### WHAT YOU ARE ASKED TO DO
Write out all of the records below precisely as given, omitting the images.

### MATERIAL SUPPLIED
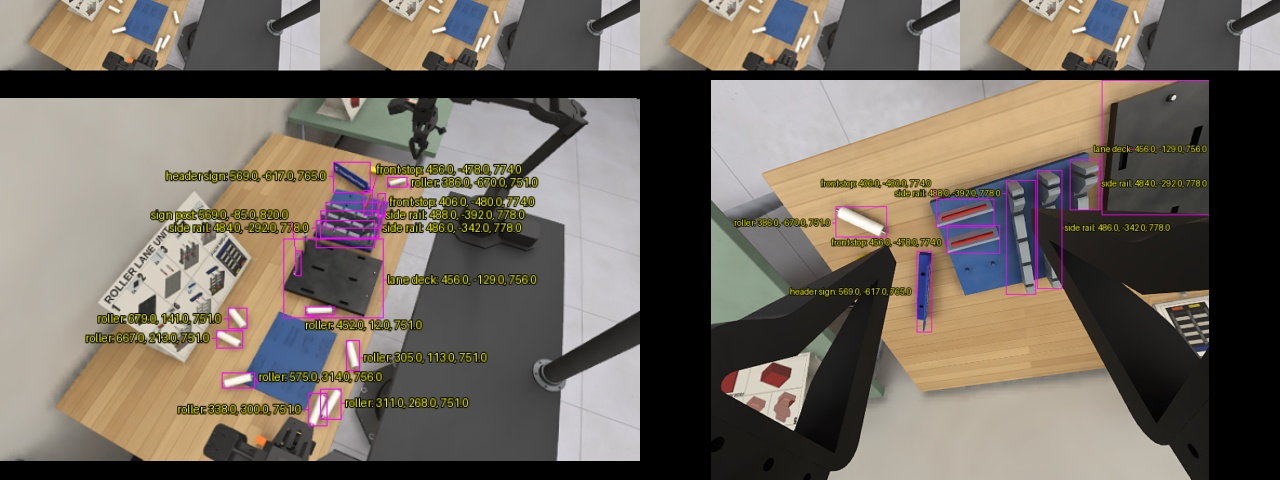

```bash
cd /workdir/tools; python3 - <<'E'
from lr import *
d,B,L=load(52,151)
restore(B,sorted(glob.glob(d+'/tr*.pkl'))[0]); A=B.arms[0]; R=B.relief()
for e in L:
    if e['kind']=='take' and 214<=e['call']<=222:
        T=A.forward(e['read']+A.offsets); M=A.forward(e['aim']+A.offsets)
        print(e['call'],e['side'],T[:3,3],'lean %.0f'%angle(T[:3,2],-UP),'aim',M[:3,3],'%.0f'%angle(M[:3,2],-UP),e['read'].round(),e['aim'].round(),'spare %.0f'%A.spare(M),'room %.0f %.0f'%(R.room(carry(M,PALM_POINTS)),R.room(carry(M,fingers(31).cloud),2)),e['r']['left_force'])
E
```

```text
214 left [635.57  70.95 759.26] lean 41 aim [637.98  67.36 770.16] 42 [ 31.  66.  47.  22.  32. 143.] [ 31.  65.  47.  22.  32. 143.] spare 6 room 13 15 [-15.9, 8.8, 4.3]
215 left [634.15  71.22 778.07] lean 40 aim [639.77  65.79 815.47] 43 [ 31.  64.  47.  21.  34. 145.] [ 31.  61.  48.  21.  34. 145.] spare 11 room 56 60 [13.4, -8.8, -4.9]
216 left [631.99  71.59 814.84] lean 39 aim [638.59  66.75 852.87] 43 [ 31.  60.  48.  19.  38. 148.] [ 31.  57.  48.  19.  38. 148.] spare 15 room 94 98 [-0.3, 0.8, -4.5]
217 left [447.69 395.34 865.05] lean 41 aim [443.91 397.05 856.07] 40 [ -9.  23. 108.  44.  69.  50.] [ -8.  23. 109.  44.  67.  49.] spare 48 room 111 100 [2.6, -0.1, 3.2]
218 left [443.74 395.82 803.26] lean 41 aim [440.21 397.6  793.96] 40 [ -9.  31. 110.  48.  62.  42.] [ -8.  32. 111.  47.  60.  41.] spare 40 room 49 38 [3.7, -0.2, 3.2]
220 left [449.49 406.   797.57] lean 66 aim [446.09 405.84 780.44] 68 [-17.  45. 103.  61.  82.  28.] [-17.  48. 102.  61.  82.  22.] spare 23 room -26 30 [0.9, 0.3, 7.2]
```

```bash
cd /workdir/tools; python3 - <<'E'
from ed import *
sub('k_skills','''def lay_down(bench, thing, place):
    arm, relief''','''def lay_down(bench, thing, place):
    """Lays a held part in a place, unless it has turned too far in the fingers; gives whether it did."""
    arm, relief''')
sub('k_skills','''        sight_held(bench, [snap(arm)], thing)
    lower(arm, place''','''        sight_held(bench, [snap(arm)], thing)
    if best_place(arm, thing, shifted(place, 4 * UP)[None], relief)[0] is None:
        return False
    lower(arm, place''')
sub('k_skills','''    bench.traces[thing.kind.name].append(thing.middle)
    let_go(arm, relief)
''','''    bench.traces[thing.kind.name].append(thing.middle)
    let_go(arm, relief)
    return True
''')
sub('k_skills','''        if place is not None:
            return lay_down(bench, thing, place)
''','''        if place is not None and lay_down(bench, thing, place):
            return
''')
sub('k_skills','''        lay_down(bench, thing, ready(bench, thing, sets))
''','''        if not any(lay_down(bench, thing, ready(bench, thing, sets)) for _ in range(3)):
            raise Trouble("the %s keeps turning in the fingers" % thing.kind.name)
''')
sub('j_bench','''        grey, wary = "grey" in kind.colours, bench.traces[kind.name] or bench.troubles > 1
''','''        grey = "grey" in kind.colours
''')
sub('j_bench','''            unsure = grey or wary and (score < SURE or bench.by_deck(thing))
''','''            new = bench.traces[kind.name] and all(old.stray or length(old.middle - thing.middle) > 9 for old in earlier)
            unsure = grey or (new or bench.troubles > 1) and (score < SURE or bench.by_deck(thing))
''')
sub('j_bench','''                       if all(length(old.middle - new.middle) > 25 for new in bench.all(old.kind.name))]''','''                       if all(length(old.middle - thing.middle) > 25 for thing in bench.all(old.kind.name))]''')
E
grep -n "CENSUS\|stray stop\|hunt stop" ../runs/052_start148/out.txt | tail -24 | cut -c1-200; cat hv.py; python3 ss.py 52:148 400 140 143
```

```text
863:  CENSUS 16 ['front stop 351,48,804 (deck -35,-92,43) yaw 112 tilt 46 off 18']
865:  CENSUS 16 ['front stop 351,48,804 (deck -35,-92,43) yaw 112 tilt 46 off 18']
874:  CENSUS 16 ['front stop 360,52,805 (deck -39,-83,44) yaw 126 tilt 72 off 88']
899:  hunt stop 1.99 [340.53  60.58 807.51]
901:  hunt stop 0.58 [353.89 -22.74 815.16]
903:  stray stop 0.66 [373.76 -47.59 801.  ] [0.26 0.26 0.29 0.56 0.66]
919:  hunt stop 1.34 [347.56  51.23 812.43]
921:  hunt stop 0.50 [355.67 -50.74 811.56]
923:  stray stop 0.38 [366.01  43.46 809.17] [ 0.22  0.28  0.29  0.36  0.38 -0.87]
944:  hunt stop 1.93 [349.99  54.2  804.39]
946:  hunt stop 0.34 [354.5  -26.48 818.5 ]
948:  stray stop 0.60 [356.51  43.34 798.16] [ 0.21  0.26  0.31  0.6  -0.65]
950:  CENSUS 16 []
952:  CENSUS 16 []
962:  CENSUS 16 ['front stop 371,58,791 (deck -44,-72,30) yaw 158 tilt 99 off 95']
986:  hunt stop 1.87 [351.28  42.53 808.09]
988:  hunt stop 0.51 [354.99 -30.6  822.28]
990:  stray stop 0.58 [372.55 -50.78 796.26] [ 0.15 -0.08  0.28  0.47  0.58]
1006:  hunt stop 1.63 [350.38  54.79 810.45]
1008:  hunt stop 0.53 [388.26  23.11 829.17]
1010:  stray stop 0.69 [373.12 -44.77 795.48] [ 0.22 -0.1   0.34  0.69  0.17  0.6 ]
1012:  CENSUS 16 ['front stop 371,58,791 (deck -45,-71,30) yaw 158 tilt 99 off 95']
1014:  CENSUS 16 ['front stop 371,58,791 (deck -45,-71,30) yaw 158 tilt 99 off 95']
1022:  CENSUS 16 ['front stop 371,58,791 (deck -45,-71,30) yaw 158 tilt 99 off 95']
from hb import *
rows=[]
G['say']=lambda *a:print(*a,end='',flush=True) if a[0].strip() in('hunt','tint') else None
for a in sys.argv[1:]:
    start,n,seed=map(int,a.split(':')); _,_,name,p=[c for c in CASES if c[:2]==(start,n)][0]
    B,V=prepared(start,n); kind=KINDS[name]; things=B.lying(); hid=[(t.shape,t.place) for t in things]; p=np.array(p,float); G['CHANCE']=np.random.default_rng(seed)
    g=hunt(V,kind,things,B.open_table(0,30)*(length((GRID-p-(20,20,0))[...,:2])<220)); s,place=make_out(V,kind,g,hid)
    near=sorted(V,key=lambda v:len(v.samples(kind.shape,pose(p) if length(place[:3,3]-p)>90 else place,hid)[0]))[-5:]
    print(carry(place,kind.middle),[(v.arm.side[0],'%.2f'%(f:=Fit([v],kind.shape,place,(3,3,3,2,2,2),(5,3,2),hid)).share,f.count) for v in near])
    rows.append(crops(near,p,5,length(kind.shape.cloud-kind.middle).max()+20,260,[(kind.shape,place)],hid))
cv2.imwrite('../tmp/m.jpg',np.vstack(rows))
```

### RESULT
```bash
cd /workdir/tools; python3 - <<'E'
from lr import *
d,B,L=load(52,151)
restore(B,sorted(glob.glob(d+'/tr*.pkl'))[0]); A=B.arms[0]; R=B.relief()
for e in L:
    if e['kind']=='take' and 214<=e['call']<=222:
        T=A.forward(e['read']+A.offsets); M=A.forward(e['aim']+A.offsets)
        print(e['call'],e['side'],T[:3,3],'lean %.0f'%angle(T[:3,2],-UP),'aim',M[:3,3],'%.0f'%angle(M[:3,2],-UP),e['read'].round(),e['aim'].round(),'spare %.0f'%A.spare(M),'room %.0f %.0f'%(R.room(carry(M,PALM_POINTS)),R.room(carry(M,fingers(31).cloud),2)),e['r']['left_force'])
E
```

```text
214 left [635.57  70.95 759.26] lean 41 aim [637.98  67.36 770.16] 42 [ 31.  66.  47.  22.  32. 143.] [ 31.  65.  47.  22.  32. 143.] spare 6 room 13 15 [-15.9, 8.8, 4.3]
215 left [634.15  71.22 778.07] lean 40 aim [639.77  65.79 815.47] 43 [ 31.  64.  47.  21.  34. 145.] [ 31.  61.  48.  21.  34. 145.] spare 11 room 56 60 [13.4, -8.8, -4.9]
216 left [631.99  71.59 814.84] lean 39 aim [638.59  66.75 852.87] 43 [ 31.  60.  48.  19.  38. 148.] [ 31.  57.  48.  19.  38. 148.] spare 15 room 94 98 [-0.3, 0.8, -4.5]
217 left [447.69 395.34 865.05] lean 41 aim [443.91 397.05 856.07] 40 [ -9.  23. 108.  44.  69.  50.] [ -8.  23. 109.  44.  67.  49.] spare 48 room 111 100 [2.6, -0.1, 3.2]
218 left [443.74 395.82 803.26] lean 41 aim [440.21 397.6  793.96] 40 [ -9.  31. 110.  48.  62.  42.] [ -8.  32. 111.  47.  60.  41.] spare 40 room 49 38 [3.7, -0.2, 3.2]
220 left [449.49 406.   797.57] lean 66 aim [446.09 405.84 780.44] 68 [-17.  45. 103.  61.  82.  28.] [-17.  48. 102.  61.  82.  22.] spare 23 room -26 30 [0.9, 0.3, 7.2]
```

```bash
cd /workdir/tools; python3 - <<'E'
from ed import *
sub('k_skills','''def lay_down(bench, thing, place):
    arm, relief''','''def lay_down(bench, thing, place):
    """Lays a held part in a place, unless it has turned too far in the fingers; gives whether it did."""
    arm, relief''')
sub('k_skills','''        sight_held(bench, [snap(arm)], thing)
    lower(arm, place''','''        sight_held(bench, [snap(arm)], thing)
    if best_place(arm, thing, shifted(place, 4 * UP)[None], relief)[0] is None:
        return False
    lower(arm, place''')
sub('k_skills','''    bench.traces[thing.kind.name].append(thing.middle)
    let_go(arm, relief)
''','''    bench.traces[thing.kind.name].append(thing.middle)
    let_go(arm, relief)
    return True
''')
sub('k_skills','''        if place is not None:
            return lay_down(bench, thing, place)
''','''        if place is not None and lay_down(bench, thing, place):
            return
''')
sub('k_skills','''        lay_down(bench, thing, ready(bench, thing, sets))
''','''        if not any(lay_down(bench, thing, ready(bench, thing, sets)) for _ in range(3)):
            raise Trouble("the %s keeps turning in the fingers" % thing.kind.name)
''')
sub('j_bench','''        grey, wary = "grey" in kind.colours, bench.traces[kind.name] or bench.troubles > 1
''','''        grey = "grey" in kind.colours
''')
sub('j_bench','''            unsure = grey or wary and (score < SURE or bench.by_deck(thing))
''','''            new = bench.traces[kind.name] and all(old.stray or length(old.middle - thing.middle) > 9 for old in earlier)
            unsure = grey or (new or bench.troubles > 1) and (score < SURE or bench.by_deck(thing))
''')
sub('j_bench','''                       if all(length(old.middle - new.middle) > 25 for new in bench.all(old.kind.name))]''','''                       if all(length(old.middle - thing.middle) > 25 for thing in bench.all(old.kind.name))]''')
E
grep -n "CENSUS\|stray stop\|hunt stop" ../runs/052_start148/out.txt | tail -24 | cut -c1-200; cat hv.py; python3 ss.py 52:148 400 140 143
```

```text
863:  CENSUS 16 ['front stop 351,48,804 (deck -35,-92,43) yaw 112 tilt 46 off 18']
865:  CENSUS 16 ['front stop 351,48,804 (deck -35,-92,43) yaw 112 tilt 46 off 18']
874:  CENSUS 16 ['front stop 360,52,805 (deck -39,-83,44) yaw 126 tilt 72 off 88']
899:  hunt stop 1.99 [340.53  60.58 807.51]
901:  hunt stop 0.58 [353.89 -22.74 815.16]
903:  stray stop 0.66 [373.76 -47.59 801.  ] [0.26 0.26 0.29 0.56 0.66]
919:  hunt stop 1.34 [347.56  51.23 812.43]
921:  hunt stop 0.50 [355.67 -50.74 811.56]
923:  stray stop 0.38 [366.01  43.46 809.17] [ 0.22  0.28  0.29  0.36  0.38 -0.87]
944:  hunt stop 1.93 [349.99  54.2  804.39]
946:  hunt stop 0.34 [354.5  -26.48 818.5 ]
948:  stray stop 0.60 [356.51  43.34 798.16] [ 0.21  0.26  0.31  0.6  -0.65]
950:  CENSUS 16 []
952:  CENSUS 16 []
962:  CENSUS 16 ['front stop 371,58,791 (deck -44,-72,30) yaw 158 tilt 99 off 95']
986:  hunt stop 1.87 [351.28  42.53 808.09]
988:  hunt stop 0.51 [354.99 -30.6  822.28]
990:  stray stop 0.58 [372.55 -50.78 796.26] [ 0.15 -0.08  0.28  0.47  0.58]
1006:  hunt stop 1.63 [350.38  54.79 810.45]
1008:  hunt stop 0.53 [388.26  23.11 829.17]
1010:  stray stop 0.69 [373.12 -44.77 795.48] [ 0.22 -0.1   0.34  0.69  0.17  0.6 ]
1012:  CENSUS 16 ['front stop 371,58,791 (deck -45,-71,30) yaw 158 tilt 99 off 95']
1014:  CENSUS 16 ['front stop 371,58,791 (deck -45,-71,30) yaw 158 tilt 99 off 95']
1022:  CENSUS 16 ['front stop 371,58,791 (deck -45,-71,30) yaw 158 tilt 99 off 95']
from hb import *
rows=[]
G['say']=lambda *a:print(*a,end='',flush=True) if a[0].strip() in('hunt','tint') else None
for a in sys.argv[1:]:
    start,n,seed=map(int,a.split(':')); _,_,name,p=[c for c in CASES if c[:2]==(start,n)][0]
    B,V=prepared(start,n); kind=KINDS[name]; things=B.lying(); hid=[(t.shape,t.place) for t in things]; p=np.array(p,float); G['CHANCE']=np.random.default_rng(seed)
    g=hunt(V,kind,things,B.open_table(0,30)*(length((GRID-p-(20,20,0))[...,:2])<220)); s,place=make_out(V,kind,g,hid)
    near=sorted(V,key=lambda v:len(v.samples(kind.shape,pose(p) if length(place[:3,3]-p)>90 else place,hid)[0]))[-5:]
    print(carry(place,kind.middle),[(v.arm.side[0],'%.2f'%(f:=Fit([v],kind.shape,place,(3,3,3,2,2,2),(5,3,2),hid)).share,f.count) for v in near])
    rows.append(crops(near,p,5,length(kind.shape.cloud-kind.middle).max()+20,260,[(kind.shape,place)],hid))
cv2.imwrite('../tmp/m.jpg',np.vstack(rows))
```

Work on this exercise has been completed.